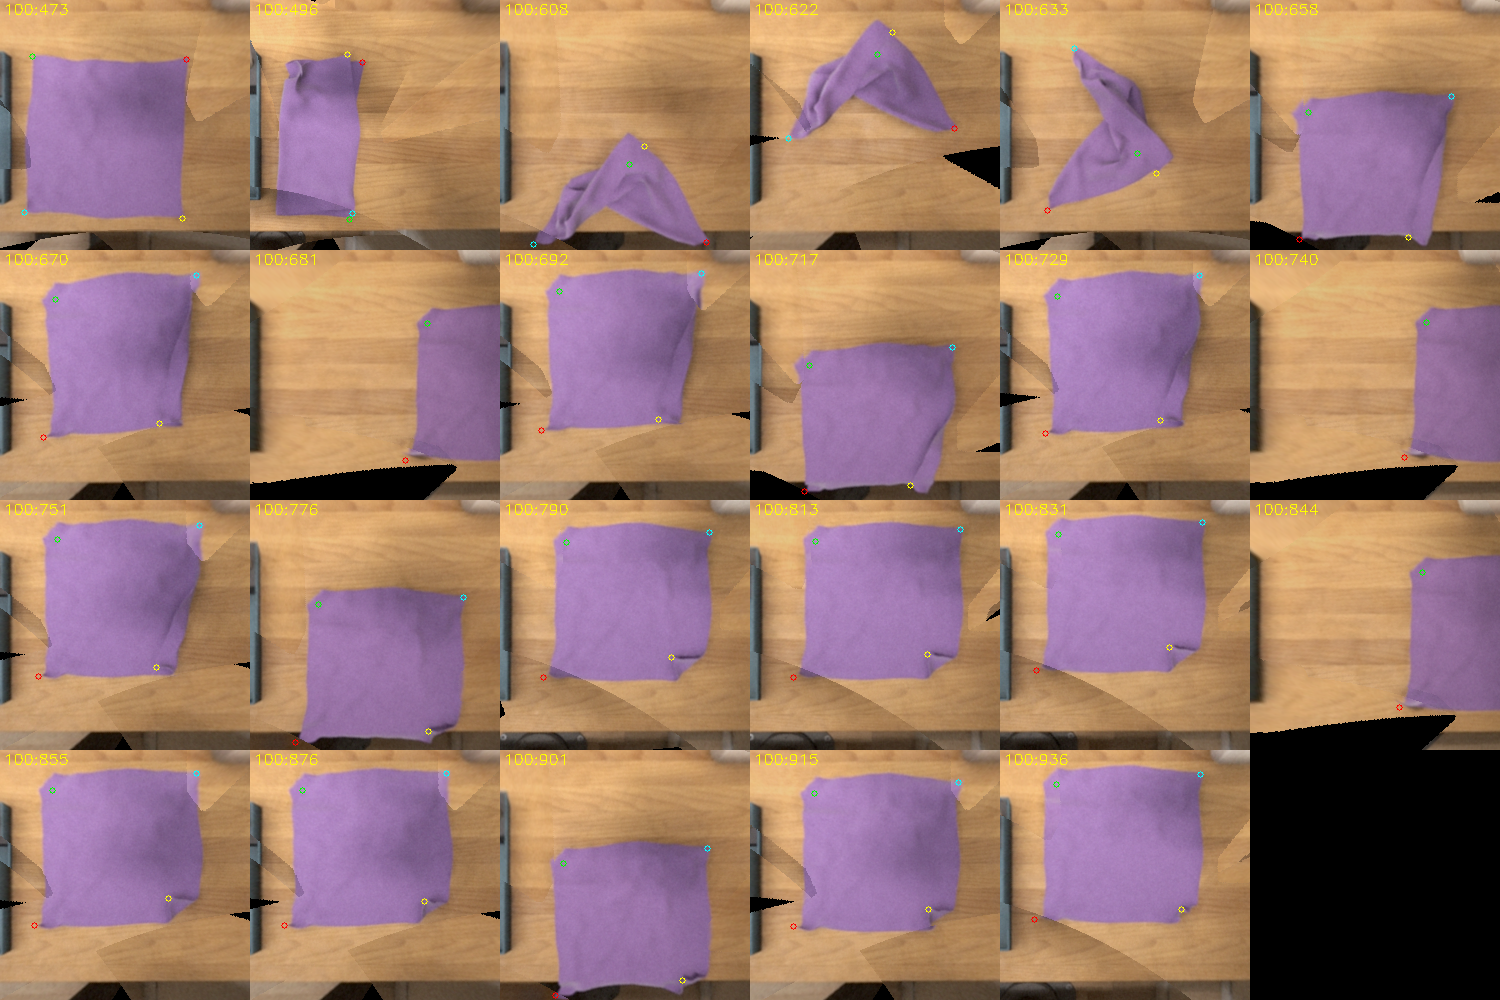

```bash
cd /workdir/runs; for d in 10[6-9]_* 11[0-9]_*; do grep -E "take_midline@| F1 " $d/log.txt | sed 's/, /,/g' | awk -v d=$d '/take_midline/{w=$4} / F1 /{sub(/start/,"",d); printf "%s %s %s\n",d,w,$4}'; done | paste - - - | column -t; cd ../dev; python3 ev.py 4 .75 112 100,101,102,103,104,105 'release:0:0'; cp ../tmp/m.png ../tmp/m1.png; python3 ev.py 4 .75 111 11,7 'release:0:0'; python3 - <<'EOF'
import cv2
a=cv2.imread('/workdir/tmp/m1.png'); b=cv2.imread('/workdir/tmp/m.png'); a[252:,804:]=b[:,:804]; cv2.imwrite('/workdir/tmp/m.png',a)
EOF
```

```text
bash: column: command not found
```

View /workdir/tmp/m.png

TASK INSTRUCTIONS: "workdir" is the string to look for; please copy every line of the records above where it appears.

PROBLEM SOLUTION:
cd /workdir/runs; for d in 10[6-9]_* 11[0-9]_*; do grep -E "take_midline@| F1 " $d/log.txt | sed 's/, /,/g' | awk -v d=$d '/take_midline/{w=$4} / F1 /{sub(/start/,"",d); printf "%s %s %s\n",d,w,$4}'; done | paste - - - | column -t; cd ../dev; python3 ev.py 4 .75 112 100,101,102,103,104,105 'release:0:0'; cp ../tmp/m.png ../tmp/m1.png; python3 ev.py 4 .75 111 11,7 'release:0:0'; python3 - <<'EOF'
a=cv2.imread('/workdir/tmp/m1.png'); b=cv2.imread('/workdir/tmp/m.png'); a[252:,804:]=b[:,:804]; cv2.imwrite('/workdir/tmp/m.png',a)
View /workdir/tmp/m.png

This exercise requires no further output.